Saturday, September 15, 2012

preserving food and memories

     Lately I have been bartering with my farmer's market neighbors for produce to can and feed my family over the winter months or make more jams and jellies to sell and barter with the next time.  I'm grateful for my friends who share the bounty on their fruit trees with us, we've canned peach slices, apple sauce, grape juice and jelly as well as cherry, peach and apple pie fillings.  We picked fruit together as a family and gone home to wash and prepare it.  My kids won't eat anything but homemade grape jelly now that they've picked grapes and seen them become grape juice and then jelly over a couple of days.  They appreciate all the work that goes into growing and preserving our own food and they've learned a skill that will help us survive not only the current economy, but possibly future disasters.  When I open the cupboard that holds those glass jars full of fruits, vegetables, jams and jellies, I am reminded of my grandmothers and late evenings spent helping my mother.  The canning supplies and jars I have were passed down from these women along with the skills to use them and the pride of knowing we could feed our family even when the money was tight.  
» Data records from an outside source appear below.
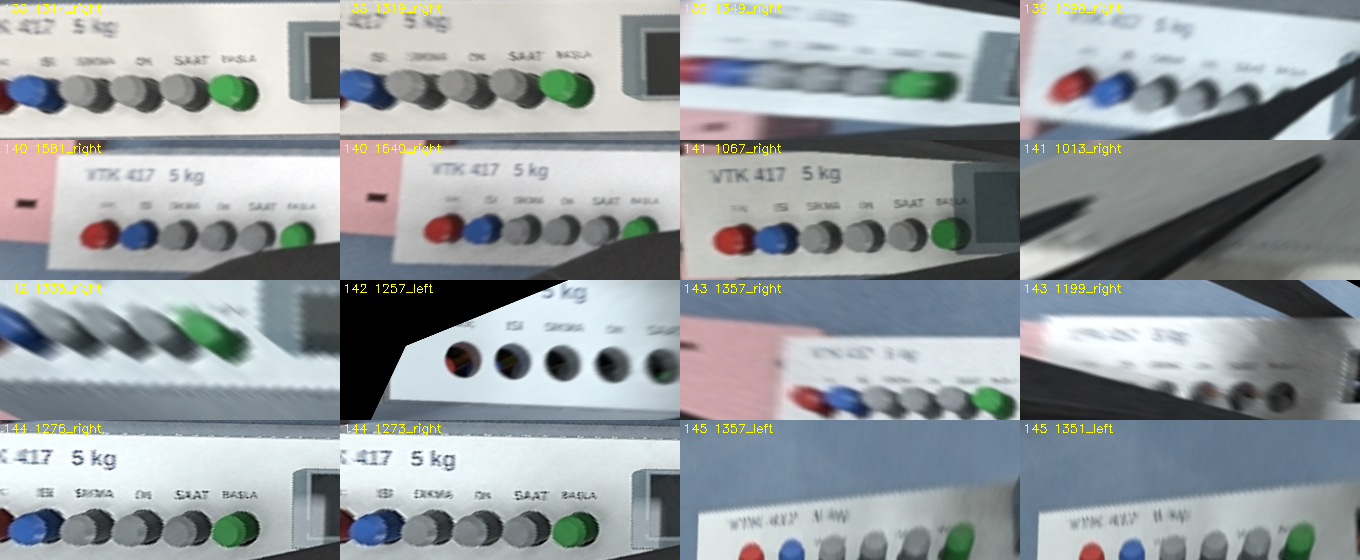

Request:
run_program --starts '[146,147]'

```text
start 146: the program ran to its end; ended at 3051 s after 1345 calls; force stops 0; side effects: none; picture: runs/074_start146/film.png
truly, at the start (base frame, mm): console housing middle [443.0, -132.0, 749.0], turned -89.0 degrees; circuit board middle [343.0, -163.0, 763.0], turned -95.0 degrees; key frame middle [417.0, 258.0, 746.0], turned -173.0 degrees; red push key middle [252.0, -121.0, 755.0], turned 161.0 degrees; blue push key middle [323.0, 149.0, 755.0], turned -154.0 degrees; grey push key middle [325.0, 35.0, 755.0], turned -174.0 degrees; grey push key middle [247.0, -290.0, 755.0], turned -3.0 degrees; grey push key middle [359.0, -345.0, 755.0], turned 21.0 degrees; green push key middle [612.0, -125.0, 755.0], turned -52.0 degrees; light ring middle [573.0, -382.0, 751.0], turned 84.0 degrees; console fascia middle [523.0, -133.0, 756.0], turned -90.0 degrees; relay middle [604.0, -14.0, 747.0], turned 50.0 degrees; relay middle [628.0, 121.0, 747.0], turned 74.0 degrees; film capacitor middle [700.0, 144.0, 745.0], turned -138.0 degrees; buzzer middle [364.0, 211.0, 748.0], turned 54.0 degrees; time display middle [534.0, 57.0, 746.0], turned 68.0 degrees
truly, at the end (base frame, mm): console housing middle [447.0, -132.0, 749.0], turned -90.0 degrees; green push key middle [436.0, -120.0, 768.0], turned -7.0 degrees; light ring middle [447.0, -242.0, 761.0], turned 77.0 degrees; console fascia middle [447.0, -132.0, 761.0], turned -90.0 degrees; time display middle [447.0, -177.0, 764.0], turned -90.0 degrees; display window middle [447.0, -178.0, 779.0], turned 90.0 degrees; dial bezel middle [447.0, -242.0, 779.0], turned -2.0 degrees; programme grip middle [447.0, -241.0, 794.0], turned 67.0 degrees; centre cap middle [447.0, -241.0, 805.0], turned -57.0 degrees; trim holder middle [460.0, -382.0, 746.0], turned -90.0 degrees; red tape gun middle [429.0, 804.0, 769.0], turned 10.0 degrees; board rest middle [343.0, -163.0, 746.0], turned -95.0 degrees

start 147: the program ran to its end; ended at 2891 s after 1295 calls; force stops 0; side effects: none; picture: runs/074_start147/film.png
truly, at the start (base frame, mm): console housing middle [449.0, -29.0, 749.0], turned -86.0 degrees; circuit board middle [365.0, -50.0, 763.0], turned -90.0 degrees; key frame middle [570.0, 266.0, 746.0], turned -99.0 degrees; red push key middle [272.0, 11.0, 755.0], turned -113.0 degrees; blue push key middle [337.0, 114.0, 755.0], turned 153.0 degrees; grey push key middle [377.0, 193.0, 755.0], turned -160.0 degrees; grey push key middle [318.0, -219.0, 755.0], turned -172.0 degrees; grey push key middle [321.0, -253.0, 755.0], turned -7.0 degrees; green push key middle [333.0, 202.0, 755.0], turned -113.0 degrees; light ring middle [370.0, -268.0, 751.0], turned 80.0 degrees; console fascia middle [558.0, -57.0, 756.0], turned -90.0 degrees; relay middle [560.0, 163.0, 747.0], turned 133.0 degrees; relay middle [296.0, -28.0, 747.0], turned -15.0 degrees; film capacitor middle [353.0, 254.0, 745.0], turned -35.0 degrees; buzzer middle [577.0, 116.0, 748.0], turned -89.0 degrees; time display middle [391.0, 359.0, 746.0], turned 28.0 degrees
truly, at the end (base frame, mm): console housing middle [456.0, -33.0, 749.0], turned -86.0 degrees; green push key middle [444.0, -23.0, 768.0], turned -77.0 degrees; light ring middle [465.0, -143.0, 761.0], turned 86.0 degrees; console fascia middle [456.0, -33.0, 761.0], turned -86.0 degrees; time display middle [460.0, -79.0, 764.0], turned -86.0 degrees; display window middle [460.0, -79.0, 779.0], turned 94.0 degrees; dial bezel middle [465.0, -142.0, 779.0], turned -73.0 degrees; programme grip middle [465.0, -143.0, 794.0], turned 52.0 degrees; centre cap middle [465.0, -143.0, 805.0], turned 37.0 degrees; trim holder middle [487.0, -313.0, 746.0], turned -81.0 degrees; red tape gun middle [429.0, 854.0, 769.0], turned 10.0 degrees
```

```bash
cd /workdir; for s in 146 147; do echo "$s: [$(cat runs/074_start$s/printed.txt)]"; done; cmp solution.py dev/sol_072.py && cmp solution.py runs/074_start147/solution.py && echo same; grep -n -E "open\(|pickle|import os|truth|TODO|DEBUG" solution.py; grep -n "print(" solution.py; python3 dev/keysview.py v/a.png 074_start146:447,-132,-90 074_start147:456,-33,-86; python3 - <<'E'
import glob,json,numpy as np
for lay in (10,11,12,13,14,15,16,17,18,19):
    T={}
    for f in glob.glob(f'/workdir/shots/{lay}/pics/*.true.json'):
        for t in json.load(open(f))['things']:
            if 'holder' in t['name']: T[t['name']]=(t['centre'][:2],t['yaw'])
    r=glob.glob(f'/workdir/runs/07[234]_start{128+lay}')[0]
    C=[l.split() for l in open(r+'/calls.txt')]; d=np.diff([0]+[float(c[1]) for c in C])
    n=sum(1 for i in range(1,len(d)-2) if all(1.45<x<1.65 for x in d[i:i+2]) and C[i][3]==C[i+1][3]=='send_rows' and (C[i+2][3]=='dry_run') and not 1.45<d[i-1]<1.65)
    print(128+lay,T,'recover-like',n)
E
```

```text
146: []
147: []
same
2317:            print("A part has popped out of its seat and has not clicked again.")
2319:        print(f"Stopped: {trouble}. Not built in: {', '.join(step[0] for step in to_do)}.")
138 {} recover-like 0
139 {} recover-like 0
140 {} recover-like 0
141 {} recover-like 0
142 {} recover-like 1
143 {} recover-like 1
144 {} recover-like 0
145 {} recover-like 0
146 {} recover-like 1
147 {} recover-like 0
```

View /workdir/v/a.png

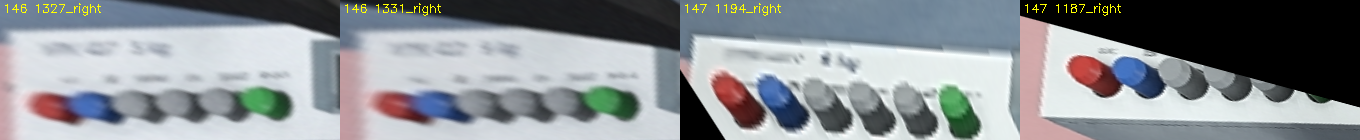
     Every time I can food, I think of all the women before me who canned food and how the process of preserving food has evolved over time.  About 15 years ago, I purchased twenty-four dozen canning jars from a woman my cousin knew.  She lived on a small farm and had raised gardens and an orchard and relied on it to feed her family.  Her jars had been handed down to her, purchased new and even found at second hand shops.  I wonder how many families have seen these jars.  For women who can and preserve food as a means to feed their families, jars are reused over and over.  Purchasing new jars every time is frivolous and wasteful.  The bands are reused until the rust takes them over and only new seals are purchased each time.  It's a tradition, much like decorating the family Christmas tree.  The equipment is carefully stored in one place, clean and ready for it's next use.  
     My mother and grandmother's canned to save money.  I can to save money, but also because I know exactly what is going into the jars and eventually into my children's tummies.  I also like knowing that instead of a metal can with a sharp edged lid and paper wrapper going into my recycling bin, only a lid with a not-so-sharp edge is going into my recycle bin.  The jars and threaded bands are reused and this has to be healthy for our environment.  While recycling is noble, reusing and reducing is much better for our environment.  It requires more resources to recycle than to reuse or reduce.  
     Whether you can, freeze or dry food to store for later, you can benefit your budget and the environment.  Make it a family affair, what a great way to spend quality time with each other.  Quality time has be redefined in our society to mean spending money and doing things that used to be for special occasions or once in a lifetime.  Quality time has more quality if you spend it teaching your children a skill or lesson, rather than paying to be entertained.